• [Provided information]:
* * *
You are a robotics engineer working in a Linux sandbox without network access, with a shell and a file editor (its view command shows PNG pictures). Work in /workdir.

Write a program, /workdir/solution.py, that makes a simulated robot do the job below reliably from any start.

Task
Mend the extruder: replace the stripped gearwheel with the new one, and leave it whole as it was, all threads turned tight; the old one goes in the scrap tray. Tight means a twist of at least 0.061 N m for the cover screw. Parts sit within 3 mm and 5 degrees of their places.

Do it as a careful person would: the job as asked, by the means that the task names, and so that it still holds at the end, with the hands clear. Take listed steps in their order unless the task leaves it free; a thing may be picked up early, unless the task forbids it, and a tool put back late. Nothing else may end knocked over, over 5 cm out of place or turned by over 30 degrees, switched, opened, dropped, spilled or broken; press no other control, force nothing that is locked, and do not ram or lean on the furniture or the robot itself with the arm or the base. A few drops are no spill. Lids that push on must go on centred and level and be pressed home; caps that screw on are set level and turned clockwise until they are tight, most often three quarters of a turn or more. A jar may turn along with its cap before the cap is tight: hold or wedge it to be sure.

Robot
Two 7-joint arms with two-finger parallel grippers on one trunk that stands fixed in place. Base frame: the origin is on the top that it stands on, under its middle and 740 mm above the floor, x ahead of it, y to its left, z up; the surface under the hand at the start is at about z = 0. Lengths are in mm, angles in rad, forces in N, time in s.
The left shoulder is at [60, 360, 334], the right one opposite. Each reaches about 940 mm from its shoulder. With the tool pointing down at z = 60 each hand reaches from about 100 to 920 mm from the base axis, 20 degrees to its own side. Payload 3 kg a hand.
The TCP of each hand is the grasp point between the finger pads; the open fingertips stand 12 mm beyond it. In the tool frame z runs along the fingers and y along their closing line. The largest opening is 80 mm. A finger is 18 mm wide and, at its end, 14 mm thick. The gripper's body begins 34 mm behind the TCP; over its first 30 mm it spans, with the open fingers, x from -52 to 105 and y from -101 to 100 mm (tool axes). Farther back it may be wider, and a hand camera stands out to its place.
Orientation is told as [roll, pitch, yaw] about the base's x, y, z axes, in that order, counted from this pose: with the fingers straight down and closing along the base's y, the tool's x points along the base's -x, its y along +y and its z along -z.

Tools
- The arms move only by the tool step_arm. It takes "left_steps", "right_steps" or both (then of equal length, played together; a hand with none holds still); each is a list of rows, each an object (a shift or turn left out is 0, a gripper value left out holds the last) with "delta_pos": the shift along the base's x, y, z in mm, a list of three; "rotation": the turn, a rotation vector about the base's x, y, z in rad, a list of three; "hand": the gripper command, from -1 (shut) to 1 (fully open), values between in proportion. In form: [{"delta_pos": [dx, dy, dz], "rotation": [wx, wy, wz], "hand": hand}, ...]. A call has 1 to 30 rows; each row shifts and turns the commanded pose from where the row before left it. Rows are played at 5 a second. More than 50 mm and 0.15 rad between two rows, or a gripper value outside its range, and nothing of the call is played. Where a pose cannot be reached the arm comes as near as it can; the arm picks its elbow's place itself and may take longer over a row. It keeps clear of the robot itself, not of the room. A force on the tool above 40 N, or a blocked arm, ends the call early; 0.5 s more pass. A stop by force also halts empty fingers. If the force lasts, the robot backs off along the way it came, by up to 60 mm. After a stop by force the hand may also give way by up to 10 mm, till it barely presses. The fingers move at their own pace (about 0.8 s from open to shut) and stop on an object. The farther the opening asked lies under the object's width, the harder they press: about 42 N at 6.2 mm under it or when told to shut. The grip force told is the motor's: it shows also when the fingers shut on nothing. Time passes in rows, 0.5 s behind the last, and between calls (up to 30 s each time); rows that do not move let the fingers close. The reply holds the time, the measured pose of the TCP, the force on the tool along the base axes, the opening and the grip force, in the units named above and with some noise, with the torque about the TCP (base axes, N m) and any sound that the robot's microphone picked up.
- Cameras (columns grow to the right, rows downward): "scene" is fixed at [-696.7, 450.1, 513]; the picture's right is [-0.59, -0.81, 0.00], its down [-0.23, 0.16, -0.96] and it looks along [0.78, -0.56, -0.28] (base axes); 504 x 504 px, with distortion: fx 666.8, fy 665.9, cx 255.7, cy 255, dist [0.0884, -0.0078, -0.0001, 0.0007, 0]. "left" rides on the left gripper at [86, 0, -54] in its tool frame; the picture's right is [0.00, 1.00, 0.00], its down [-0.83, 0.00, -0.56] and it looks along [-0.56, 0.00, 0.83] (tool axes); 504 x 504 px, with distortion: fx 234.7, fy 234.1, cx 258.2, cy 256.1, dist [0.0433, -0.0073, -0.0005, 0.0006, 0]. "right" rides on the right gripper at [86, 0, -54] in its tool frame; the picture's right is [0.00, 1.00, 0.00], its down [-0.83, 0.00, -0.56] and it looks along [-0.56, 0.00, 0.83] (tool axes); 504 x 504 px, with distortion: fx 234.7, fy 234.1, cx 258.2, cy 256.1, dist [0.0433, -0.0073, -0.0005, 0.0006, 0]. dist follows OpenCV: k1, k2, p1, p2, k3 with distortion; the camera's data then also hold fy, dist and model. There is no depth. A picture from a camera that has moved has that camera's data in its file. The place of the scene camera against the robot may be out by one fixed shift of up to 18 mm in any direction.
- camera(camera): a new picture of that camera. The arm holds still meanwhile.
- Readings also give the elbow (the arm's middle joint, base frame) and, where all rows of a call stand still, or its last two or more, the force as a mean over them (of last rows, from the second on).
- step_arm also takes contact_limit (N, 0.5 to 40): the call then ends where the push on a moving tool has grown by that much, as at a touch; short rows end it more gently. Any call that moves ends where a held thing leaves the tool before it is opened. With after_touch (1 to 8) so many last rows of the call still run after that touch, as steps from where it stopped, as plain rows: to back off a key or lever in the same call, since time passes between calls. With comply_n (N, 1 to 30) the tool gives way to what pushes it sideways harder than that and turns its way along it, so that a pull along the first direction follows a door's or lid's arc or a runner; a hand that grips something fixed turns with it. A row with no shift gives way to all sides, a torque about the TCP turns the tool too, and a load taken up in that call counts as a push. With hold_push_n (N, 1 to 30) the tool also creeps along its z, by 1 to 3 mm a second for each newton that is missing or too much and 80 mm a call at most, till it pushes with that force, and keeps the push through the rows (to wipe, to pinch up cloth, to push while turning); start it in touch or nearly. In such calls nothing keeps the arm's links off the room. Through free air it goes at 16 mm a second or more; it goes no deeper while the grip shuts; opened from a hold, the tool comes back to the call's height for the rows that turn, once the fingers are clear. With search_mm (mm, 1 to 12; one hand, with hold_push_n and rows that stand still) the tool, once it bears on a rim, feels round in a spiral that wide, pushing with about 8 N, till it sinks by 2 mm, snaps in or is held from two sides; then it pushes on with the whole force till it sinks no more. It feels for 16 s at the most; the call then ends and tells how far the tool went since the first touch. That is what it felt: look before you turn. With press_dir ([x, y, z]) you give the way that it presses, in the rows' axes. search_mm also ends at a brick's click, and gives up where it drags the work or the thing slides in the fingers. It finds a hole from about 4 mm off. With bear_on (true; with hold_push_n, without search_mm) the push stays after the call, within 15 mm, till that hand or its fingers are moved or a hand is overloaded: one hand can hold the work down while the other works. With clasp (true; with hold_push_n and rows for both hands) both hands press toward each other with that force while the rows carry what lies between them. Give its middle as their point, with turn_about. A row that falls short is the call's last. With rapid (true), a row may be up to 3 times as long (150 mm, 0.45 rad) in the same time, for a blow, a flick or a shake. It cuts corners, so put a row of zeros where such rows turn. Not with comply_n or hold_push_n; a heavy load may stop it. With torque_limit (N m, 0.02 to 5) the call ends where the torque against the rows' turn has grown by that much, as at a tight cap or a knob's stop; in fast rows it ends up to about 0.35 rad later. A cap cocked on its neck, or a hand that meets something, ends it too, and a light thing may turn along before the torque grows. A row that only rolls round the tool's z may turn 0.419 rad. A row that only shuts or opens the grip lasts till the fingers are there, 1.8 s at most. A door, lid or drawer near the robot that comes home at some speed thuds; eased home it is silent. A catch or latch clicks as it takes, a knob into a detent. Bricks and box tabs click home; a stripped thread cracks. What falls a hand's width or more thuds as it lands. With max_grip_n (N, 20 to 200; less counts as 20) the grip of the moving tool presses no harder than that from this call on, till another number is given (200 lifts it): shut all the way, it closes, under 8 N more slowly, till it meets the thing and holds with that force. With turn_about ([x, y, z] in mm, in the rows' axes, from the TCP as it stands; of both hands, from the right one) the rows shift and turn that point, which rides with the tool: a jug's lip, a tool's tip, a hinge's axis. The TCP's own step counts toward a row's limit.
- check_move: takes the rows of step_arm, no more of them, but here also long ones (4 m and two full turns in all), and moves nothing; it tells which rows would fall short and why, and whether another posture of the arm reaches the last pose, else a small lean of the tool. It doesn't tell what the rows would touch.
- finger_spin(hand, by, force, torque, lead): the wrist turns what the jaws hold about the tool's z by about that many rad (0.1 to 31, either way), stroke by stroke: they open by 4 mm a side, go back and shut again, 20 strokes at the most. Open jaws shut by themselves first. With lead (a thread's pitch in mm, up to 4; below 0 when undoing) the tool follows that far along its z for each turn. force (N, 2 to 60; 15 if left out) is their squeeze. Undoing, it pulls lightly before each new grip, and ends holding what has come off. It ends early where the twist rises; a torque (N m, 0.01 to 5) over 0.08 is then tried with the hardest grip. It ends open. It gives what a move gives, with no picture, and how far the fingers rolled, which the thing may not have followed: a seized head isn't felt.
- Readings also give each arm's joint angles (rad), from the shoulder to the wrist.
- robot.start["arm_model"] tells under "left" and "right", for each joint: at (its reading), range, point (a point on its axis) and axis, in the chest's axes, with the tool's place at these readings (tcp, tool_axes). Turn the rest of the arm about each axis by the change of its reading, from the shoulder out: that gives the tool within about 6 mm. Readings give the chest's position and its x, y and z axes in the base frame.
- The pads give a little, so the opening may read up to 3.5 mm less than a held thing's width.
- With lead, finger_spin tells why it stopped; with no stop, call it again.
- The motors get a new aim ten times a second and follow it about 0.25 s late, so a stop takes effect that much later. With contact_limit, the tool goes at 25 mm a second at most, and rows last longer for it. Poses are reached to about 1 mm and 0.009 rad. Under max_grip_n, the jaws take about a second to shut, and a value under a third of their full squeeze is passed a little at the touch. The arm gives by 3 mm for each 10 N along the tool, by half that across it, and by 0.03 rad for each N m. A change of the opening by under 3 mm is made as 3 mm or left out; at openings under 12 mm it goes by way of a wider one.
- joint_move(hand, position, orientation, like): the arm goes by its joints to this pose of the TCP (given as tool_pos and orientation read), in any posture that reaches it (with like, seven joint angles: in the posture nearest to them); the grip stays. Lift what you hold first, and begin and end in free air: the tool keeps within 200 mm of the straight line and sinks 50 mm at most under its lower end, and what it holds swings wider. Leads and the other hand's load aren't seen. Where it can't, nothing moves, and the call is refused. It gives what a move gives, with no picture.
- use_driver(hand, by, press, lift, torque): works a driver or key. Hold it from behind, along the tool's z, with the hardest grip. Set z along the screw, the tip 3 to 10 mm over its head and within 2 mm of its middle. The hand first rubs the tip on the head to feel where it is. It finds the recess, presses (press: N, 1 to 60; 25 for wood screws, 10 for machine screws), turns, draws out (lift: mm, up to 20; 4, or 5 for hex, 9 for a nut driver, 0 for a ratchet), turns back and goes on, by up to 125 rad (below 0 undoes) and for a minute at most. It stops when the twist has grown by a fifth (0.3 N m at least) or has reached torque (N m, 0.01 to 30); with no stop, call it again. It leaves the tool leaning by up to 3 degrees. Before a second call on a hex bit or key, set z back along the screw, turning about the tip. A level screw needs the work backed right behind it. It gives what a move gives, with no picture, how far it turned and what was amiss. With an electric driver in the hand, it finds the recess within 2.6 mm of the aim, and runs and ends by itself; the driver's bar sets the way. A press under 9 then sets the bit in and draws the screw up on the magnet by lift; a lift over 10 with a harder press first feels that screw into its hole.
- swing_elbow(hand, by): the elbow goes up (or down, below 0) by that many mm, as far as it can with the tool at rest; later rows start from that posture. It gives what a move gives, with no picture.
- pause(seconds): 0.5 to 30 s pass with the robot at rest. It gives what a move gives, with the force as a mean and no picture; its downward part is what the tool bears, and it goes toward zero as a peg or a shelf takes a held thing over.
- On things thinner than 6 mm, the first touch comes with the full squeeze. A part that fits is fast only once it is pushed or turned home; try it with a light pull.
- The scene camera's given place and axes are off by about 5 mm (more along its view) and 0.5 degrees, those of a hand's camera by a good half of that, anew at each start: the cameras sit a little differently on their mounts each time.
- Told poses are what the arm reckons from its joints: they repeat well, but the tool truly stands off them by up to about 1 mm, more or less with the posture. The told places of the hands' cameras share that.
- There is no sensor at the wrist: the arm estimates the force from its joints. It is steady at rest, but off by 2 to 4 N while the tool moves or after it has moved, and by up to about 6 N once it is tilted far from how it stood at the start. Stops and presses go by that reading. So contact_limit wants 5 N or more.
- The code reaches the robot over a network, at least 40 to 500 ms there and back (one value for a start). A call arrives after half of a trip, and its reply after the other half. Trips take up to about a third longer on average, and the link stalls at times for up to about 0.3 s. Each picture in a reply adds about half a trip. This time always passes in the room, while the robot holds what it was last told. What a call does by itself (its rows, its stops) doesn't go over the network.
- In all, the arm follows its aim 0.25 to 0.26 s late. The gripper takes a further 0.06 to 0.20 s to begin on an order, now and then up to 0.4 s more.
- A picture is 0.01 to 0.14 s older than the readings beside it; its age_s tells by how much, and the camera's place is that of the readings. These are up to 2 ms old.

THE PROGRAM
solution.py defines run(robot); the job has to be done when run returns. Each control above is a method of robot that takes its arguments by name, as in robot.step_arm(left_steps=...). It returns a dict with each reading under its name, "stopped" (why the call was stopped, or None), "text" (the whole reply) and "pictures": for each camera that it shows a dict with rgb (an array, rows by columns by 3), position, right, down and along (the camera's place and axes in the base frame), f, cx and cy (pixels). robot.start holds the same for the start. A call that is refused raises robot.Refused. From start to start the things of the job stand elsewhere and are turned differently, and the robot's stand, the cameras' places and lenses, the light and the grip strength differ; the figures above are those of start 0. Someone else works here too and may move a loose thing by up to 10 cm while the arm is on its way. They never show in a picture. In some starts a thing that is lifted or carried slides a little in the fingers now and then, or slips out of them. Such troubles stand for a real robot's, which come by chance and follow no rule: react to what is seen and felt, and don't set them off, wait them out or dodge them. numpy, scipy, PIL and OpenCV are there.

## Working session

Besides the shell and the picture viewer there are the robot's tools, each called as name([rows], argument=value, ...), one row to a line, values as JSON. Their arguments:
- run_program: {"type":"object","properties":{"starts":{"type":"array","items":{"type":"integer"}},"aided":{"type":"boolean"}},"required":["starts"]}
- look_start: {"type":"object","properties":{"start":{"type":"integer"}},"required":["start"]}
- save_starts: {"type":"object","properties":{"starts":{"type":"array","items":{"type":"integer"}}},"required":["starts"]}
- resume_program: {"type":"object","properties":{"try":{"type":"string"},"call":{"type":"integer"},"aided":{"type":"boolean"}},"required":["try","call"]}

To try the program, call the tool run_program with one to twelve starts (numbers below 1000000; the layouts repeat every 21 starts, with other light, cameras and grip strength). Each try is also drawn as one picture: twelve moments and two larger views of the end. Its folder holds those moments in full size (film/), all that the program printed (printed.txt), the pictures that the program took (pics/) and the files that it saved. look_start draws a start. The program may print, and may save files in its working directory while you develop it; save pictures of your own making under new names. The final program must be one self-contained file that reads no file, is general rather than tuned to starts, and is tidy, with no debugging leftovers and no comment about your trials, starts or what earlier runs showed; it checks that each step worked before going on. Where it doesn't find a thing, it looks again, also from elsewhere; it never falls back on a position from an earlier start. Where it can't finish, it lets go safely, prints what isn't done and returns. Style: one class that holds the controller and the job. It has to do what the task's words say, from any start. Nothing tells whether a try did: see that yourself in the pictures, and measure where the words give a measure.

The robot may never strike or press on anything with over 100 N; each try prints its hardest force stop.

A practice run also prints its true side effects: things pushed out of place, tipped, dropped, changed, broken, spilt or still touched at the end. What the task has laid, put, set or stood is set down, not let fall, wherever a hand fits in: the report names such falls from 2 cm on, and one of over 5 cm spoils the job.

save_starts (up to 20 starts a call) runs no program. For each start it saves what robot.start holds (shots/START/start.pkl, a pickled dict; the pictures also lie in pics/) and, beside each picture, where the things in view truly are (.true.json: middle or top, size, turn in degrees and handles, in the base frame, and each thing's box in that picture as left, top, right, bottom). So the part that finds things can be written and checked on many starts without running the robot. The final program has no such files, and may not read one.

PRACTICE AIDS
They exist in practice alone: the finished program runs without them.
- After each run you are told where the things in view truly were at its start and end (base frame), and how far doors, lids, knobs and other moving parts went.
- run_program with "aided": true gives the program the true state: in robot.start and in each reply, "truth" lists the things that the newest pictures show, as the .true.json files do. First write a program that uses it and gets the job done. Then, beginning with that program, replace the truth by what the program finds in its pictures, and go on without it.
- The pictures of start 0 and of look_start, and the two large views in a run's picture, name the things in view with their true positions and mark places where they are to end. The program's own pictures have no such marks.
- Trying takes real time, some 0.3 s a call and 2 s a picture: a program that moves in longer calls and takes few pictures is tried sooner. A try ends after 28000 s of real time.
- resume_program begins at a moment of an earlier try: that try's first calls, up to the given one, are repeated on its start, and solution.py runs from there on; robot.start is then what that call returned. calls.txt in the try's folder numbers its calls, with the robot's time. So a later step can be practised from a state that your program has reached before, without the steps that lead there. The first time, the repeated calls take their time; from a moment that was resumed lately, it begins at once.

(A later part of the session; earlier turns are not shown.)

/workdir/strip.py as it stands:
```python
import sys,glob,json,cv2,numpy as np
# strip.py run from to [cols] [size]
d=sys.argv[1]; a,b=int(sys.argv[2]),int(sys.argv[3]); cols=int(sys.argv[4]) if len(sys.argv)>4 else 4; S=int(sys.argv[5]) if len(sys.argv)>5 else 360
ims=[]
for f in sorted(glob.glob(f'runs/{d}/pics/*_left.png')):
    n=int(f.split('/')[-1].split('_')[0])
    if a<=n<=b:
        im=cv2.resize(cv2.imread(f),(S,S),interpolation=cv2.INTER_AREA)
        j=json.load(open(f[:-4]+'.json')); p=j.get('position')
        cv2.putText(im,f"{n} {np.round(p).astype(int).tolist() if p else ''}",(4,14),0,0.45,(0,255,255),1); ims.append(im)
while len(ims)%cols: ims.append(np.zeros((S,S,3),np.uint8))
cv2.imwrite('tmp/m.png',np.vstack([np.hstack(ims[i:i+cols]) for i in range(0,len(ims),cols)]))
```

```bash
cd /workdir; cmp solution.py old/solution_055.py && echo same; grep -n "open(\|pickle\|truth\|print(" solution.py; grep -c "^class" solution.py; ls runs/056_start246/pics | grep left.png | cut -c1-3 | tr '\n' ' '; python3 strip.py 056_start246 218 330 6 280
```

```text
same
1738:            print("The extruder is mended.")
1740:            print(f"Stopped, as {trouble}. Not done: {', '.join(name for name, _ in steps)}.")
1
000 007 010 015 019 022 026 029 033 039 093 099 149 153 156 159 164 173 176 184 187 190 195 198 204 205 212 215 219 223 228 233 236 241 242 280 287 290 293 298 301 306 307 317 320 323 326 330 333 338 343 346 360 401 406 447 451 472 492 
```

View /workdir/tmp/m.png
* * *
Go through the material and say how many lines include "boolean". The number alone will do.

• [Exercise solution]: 2